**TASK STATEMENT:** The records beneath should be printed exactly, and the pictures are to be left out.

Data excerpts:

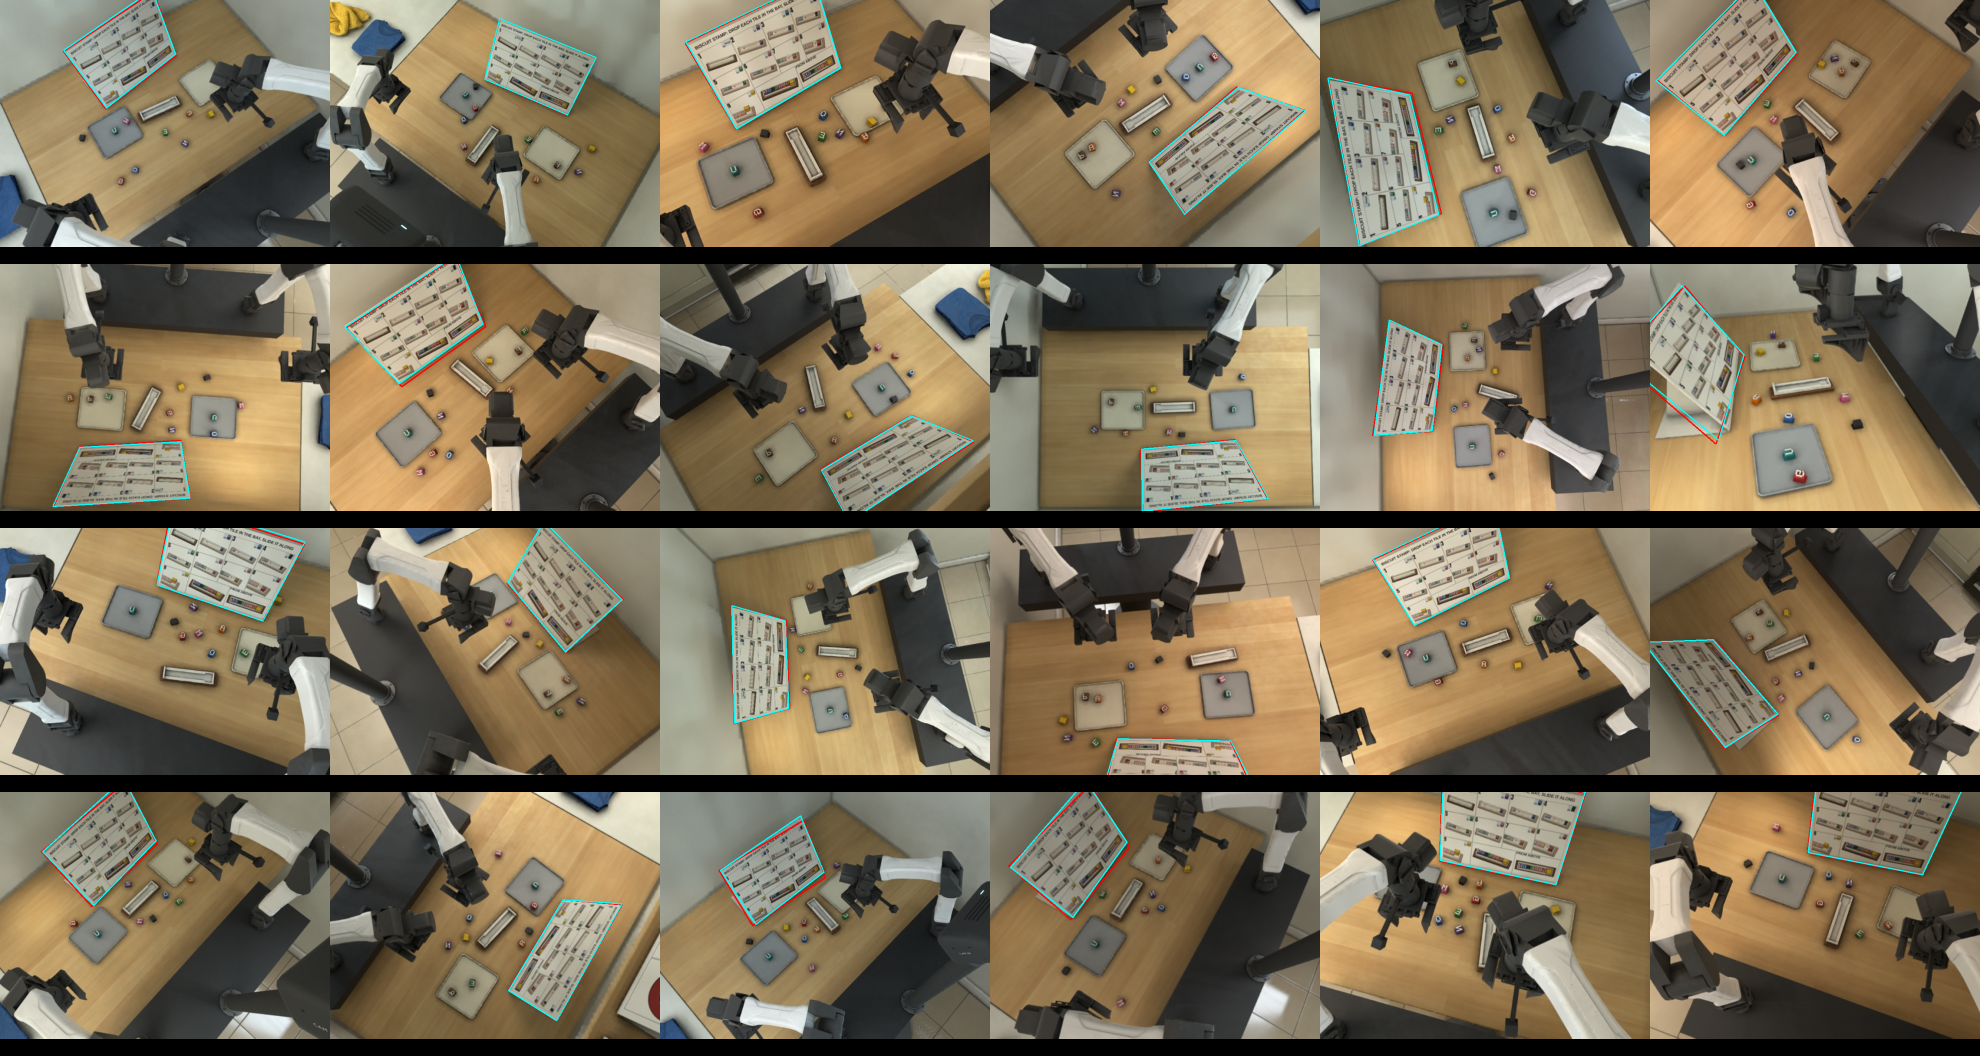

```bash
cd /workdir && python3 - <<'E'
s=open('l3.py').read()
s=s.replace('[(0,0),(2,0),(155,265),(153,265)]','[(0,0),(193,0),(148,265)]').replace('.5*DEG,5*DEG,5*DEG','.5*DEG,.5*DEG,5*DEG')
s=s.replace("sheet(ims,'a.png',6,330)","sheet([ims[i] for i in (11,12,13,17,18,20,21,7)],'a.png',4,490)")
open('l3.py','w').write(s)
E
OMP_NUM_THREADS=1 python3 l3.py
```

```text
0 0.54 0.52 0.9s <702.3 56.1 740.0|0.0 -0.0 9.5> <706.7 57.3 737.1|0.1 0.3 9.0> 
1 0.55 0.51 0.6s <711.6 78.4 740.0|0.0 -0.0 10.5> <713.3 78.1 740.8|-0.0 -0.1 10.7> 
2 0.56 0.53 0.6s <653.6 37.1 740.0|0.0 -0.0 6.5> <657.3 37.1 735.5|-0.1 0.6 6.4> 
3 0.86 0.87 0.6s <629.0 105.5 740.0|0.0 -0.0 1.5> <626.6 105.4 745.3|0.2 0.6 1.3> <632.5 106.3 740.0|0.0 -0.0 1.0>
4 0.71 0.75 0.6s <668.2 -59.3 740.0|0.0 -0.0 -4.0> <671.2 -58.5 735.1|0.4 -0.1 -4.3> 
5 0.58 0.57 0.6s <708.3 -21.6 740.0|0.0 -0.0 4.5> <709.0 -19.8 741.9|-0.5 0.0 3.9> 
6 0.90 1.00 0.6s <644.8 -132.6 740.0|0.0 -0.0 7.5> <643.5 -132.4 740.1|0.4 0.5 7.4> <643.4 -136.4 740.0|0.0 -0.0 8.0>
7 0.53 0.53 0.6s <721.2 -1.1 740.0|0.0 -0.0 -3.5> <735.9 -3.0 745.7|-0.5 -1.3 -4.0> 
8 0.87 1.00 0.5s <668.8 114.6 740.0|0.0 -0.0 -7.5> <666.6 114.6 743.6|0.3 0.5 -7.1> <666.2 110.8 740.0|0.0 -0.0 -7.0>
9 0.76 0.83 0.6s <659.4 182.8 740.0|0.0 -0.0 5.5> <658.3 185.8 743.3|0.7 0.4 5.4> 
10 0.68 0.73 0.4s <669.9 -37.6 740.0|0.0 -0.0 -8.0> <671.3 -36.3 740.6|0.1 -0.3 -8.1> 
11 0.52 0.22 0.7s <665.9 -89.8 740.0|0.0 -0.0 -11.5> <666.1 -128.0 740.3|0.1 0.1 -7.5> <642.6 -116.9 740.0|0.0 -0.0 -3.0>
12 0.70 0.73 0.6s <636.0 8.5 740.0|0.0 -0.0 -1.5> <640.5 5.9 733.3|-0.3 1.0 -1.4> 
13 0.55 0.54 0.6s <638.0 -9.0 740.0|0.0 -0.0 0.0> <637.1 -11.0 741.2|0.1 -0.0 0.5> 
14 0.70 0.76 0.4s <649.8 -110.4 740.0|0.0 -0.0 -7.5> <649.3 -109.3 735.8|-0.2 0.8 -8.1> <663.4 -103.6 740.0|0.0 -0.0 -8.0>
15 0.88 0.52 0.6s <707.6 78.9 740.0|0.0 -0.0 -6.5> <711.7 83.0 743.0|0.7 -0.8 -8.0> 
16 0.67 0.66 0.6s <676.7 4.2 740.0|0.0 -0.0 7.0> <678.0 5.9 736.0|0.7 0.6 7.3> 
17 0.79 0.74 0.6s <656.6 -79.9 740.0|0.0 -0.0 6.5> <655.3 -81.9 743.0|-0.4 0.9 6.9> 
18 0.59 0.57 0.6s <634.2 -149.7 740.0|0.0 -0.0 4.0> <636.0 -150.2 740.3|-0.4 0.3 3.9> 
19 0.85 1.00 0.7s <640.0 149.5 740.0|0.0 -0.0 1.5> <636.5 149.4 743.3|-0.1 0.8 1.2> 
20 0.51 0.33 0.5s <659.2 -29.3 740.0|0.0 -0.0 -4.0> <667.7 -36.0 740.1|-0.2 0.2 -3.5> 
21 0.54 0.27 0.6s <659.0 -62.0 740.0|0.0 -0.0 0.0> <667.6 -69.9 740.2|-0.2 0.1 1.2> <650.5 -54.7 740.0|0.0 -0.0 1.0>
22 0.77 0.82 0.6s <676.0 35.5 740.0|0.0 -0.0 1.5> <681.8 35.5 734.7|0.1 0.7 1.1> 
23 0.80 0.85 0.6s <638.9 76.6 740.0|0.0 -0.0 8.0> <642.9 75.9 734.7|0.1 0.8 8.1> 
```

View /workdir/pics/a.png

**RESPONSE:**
```bash
cd /workdir && python3 - <<'E'
s=open('l3.py').read()
s=s.replace('[(0,0),(2,0),(155,265),(153,265)]','[(0,0),(193,0),(148,265)]').replace('.5*DEG,5*DEG,5*DEG','.5*DEG,.5*DEG,5*DEG')
s=s.replace("sheet(ims,'a.png',6,330)","sheet([ims[i] for i in (11,12,13,17,18,20,21,7)],'a.png',4,490)")
open('l3.py','w').write(s)
E
OMP_NUM_THREADS=1 python3 l3.py
```

```text
0 0.54 0.52 0.9s <702.3 56.1 740.0|0.0 -0.0 9.5> <706.7 57.3 737.1|0.1 0.3 9.0> 
1 0.55 0.51 0.6s <711.6 78.4 740.0|0.0 -0.0 10.5> <713.3 78.1 740.8|-0.0 -0.1 10.7> 
2 0.56 0.53 0.6s <653.6 37.1 740.0|0.0 -0.0 6.5> <657.3 37.1 735.5|-0.1 0.6 6.4> 
3 0.86 0.87 0.6s <629.0 105.5 740.0|0.0 -0.0 1.5> <626.6 105.4 745.3|0.2 0.6 1.3> <632.5 106.3 740.0|0.0 -0.0 1.0>
4 0.71 0.75 0.6s <668.2 -59.3 740.0|0.0 -0.0 -4.0> <671.2 -58.5 735.1|0.4 -0.1 -4.3> 
5 0.58 0.57 0.6s <708.3 -21.6 740.0|0.0 -0.0 4.5> <709.0 -19.8 741.9|-0.5 0.0 3.9> 
6 0.90 1.00 0.6s <644.8 -132.6 740.0|0.0 -0.0 7.5> <643.5 -132.4 740.1|0.4 0.5 7.4> <643.4 -136.4 740.0|0.0 -0.0 8.0>
7 0.53 0.53 0.6s <721.2 -1.1 740.0|0.0 -0.0 -3.5> <735.9 -3.0 745.7|-0.5 -1.3 -4.0> 
8 0.87 1.00 0.5s <668.8 114.6 740.0|0.0 -0.0 -7.5> <666.6 114.6 743.6|0.3 0.5 -7.1> <666.2 110.8 740.0|0.0 -0.0 -7.0>
9 0.76 0.83 0.6s <659.4 182.8 740.0|0.0 -0.0 5.5> <658.3 185.8 743.3|0.7 0.4 5.4> 
10 0.68 0.73 0.4s <669.9 -37.6 740.0|0.0 -0.0 -8.0> <671.3 -36.3 740.6|0.1 -0.3 -8.1> 
11 0.52 0.22 0.7s <665.9 -89.8 740.0|0.0 -0.0 -11.5> <666.1 -128.0 740.3|0.1 0.1 -7.5> <642.6 -116.9 740.0|0.0 -0.0 -3.0>
12 0.70 0.73 0.6s <636.0 8.5 740.0|0.0 -0.0 -1.5> <640.5 5.9 733.3|-0.3 1.0 -1.4> 
13 0.55 0.54 0.6s <638.0 -9.0 740.0|0.0 -0.0 0.0> <637.1 -11.0 741.2|0.1 -0.0 0.5> 
14 0.70 0.76 0.4s <649.8 -110.4 740.0|0.0 -0.0 -7.5> <649.3 -109.3 735.8|-0.2 0.8 -8.1> <663.4 -103.6 740.0|0.0 -0.0 -8.0>
15 0.88 0.52 0.6s <707.6 78.9 740.0|0.0 -0.0 -6.5> <711.7 83.0 743.0|0.7 -0.8 -8.0> 
16 0.67 0.66 0.6s <676.7 4.2 740.0|0.0 -0.0 7.0> <678.0 5.9 736.0|0.7 0.6 7.3> 
17 0.79 0.74 0.6s <656.6 -79.9 740.0|0.0 -0.0 6.5> <655.3 -81.9 743.0|-0.4 0.9 6.9> 
18 0.59 0.57 0.6s <634.2 -149.7 740.0|0.0 -0.0 4.0> <636.0 -150.2 740.3|-0.4 0.3 3.9> 
19 0.85 1.00 0.7s <640.0 149.5 740.0|0.0 -0.0 1.5> <636.5 149.4 743.3|-0.1 0.8 1.2> 
20 0.51 0.33 0.5s <659.2 -29.3 740.0|0.0 -0.0 -4.0> <667.7 -36.0 740.1|-0.2 0.2 -3.5> 
21 0.54 0.27 0.6s <659.0 -62.0 740.0|0.0 -0.0 0.0> <667.6 -69.9 740.2|-0.2 0.1 1.2> <650.5 -54.7 740.0|0.0 -0.0 1.0>
22 0.77 0.82 0.6s <676.0 35.5 740.0|0.0 -0.0 1.5> <681.8 35.5 734.7|0.1 0.7 1.1> 
23 0.80 0.85 0.6s <638.9 76.6 740.0|0.0 -0.0 8.0> <642.9 75.9 734.7|0.1 0.8 8.1> 
```

View /workdir/pics/a.png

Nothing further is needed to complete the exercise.